Study limitations included our inability to determine the intention behind an individual’s decision to deliver at a certain facility, and whether it was advised due to pre-identified risk factors or if it was the individual’s choice. The Vizient CDB provided a large sample size for our study, and overall SMM rates align with nationally reported data24. However, paid hospital membership to this database is required, and therefore our study sample may not adequately represent hospitals that do not choose (or cannot afford to choose) to participate in this service.
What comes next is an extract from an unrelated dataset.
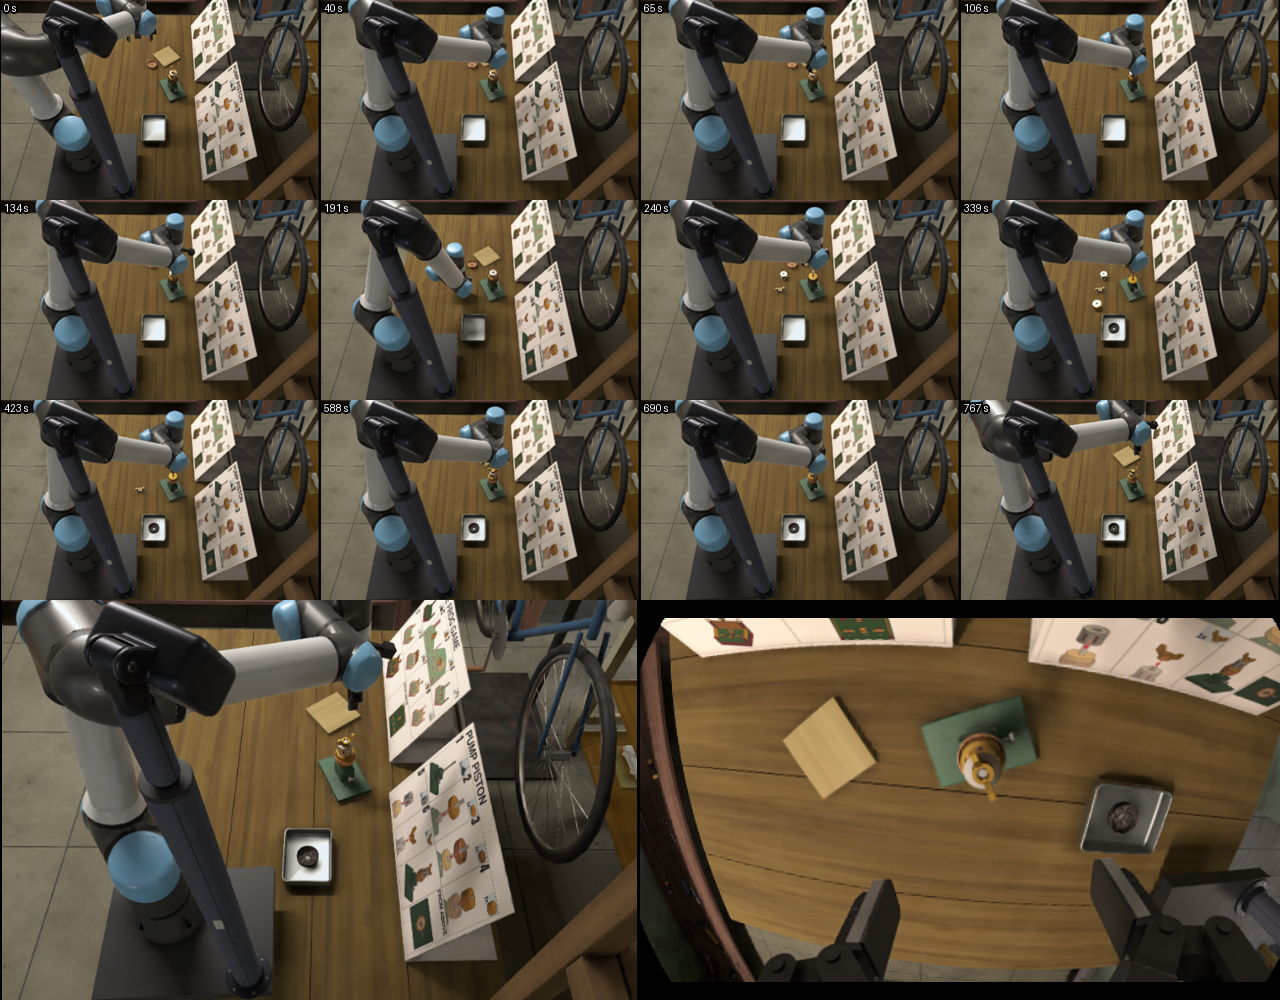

The median rural hospital delivery occurred at a hospital with an annual delivery volume of 630 cases, which is substantially higher than many rural hospitals. Inadequate representation of smaller rural facilities may considerably bias the outcomes of our rural sample. Although there may be differences in mortality rates between rural and urban settings, our sample size was not large enough to conclusively analyze mortality as a separate endpoint. We did not explicitly analyze trends in study outcomes, and thus we cannot comment on how the outcomes may have changed over time, with special consideration for any changes in SMM during the COVID-19 pandemic. The structure of this database also limited our ability to reliably control for parity in SMM outcomes, and our analysis of the matched sample did not include all potential risk factors for SMM.
Conclusion
Our findings have significant implications in how we choose to provide maternity care in rural regions, but the landscape of rural health care is nuanced and unlikely to be captured in a single dataset. Our study and previous literature demonstrate that rural patients have better maternal outcomes when they receive care locally. Making that possible will require significant efforts to navigate the complexities of rural medicine and to create innovative and sustainable solutions to maintain access to care for individuals living in these communities.
Funding
No funding was received for this research.
Conflicts of interest
The authors declare no conflicts of interest.